Railroad conductor is a sculptor of an unusual sort
By Tim Leeds
There are some special bugs in the yard of Cory and Charlotte Holmes.
They are metal bugs that Cory Holmes has built over the past few years, forging and welding them in his spare time.
Holmes said that over the last three years or so he has built about 70 metal sculptures. Some are sculptures of people, but most are of bugs. The bugs include spiders, centipedes, weevils, butterflies, beetles and ants.
"Lots of ants," he said.
Twenty or 30 years ago Holmes took a class in metal sculpture at Northern Montana College, and enjoyed working in the medium. A few years ago he was building a 2,700-foot wrought iron fence around his property, and began making sculptures out of the leftover scraps. Holmes said he started by sculpting spiders to hide in his wife's garden to scare her.
"Because bored people would do strange things," he said.
Pretty soon people were stopping by his yard, looking at the sculptures and wanting to buy them. Of the 70 or so sculptures he has made, he said, he has sold about 50. He started showing them in art shows and also sells them over the Internet, including auctions on eBay. Some of his work is in a gallery in Whitefish.
Larry and Connie Lund of North Havre bought two of Holmes' pieces and use them as lawn ornaments.
"But I'm anxious to get back and get some more," Larry Lund said. "I've always been so impressed with his imagination."
Lund said Holmes' talent shows in his ability to forge and weld the pieces. He said the realism is amazing.
Holmes has now sold pieces in 13 states, as far away as Massachusetts, and is packaging a sculpture of a wolf spider right now to ship to Mississippi.
"Which is the epicenter, incidentally, for brown recluse spiders," he said.
He said he has standing orders to make more of the sculptures, but he's just making the pieces one at a time.
"I started this for fun and I don't want it to eat me alive," he said.
Holmes has an extensive photographic display of his sculptures on the Internet. He has a section entitled "iamasculptor" on Excite's Webshots site. Surfers can view his "Army Ant," wearing a helmet and manning a machine gun, or "Ant Walking Roach," "Jitterbuggers" and "Gear Weevil" and other insects, as well as more traditional sculptures like "Iron Cowboy on a Horse o' Steel" or "Armored Charger."
Holmes, who has worked as a conductor for the Burlington Northern and Burlington Northern Santa Fe railways for 23 years, said his sculpting is generally a wintertime activity.
"It's generally not that much fun to be outside in January or February," he said.
The time it takes to make a sculpture, and the price he charges for it, depends on the size and intricacy of the piece and the process and materials used to make it. He said, for example, it is impossible to weld brass to steel and difficult to weld cast iron very well at all.

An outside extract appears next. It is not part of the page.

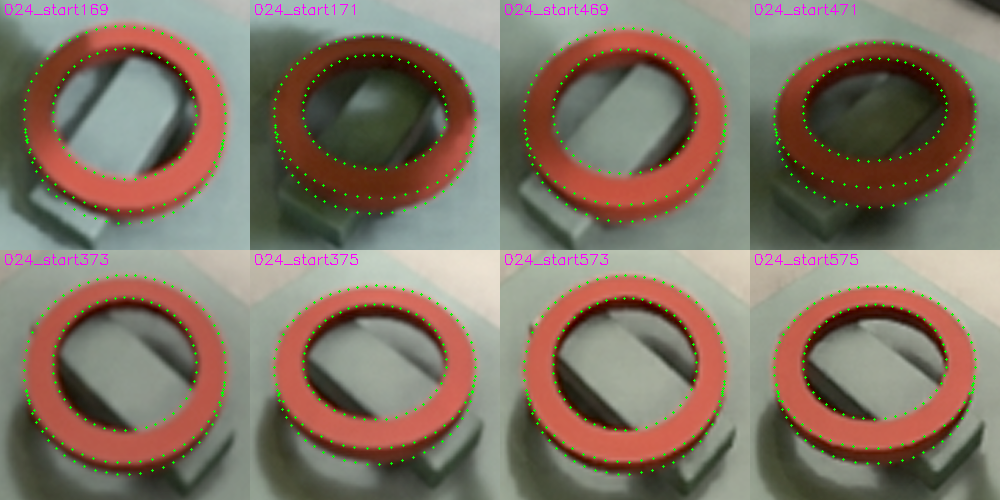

Holmes said he choses the pieces he uses to make his sculptures because of their unique shape or appearance.
"Occasionally I'll find a part and I'll say, I see a bug here,'" he said.
Antique parts often have the perfect shape for his work. Most of the teeth on his spider sculptures, for example, are made from the sickle teeth from an 1800s horse-drawn combine.
Using antique or weathered metal causes its own problems. Holmes said the pieces have to be prepared, polished and shined before they will hold a good weld. The preparation time generally takes longer than the welding time.
"It's frustrating, not as fun," he said.
The medium Holmes uses is called "direct metal sculpture."
"I take the metal and hand-fashion and forge these things," he said. He said it's also considered "outside art" because it is outside of the general realm of fine art, such as painting or sketches.
Holmes said the medium is outside more traditional metal sculpture as well. From the Greeks and Romans to modern Europeans, he said, artists usually first make a model, generally out of clay or wax, then make a mold from the model. The artist pours molten metal into the mold to make the cast metal sculpture.
Holmes said it took a long time to get the equipment and facilities he needed to do the work he does now. He has quite a selection of equipment and parts in his garage and shop, including a couple of partially completed larger projects.
"What I'm building these for is with an eye to put in museums might be kind of a lofty event to aim for," he said.
One of the pieces is a metal saxophone player, about 5 feet tall, followed by six spiders, each about 3 feet in size.
"It's going to be the Spied Piper,'" Holmes said.
The other will be about 38 feet long when completed. The sculpture will be of an 1885 Wells Fargo Heavy Concord stagecoach pulled by six spiders in harness, with a praying mantis holding a flyswatter as the coachman.
Holmes said his work isn't limited to sculpture.
"Actually, I'm writing a book, a children's book for adults which is interesting, don't you think? This one has some strange bends and flips in it," he said.
He said he still has about 2,200 to 2,300 feet to go on the wroughtiron fence, too.
"It's kind of an epic, ongoing many-year project," he said.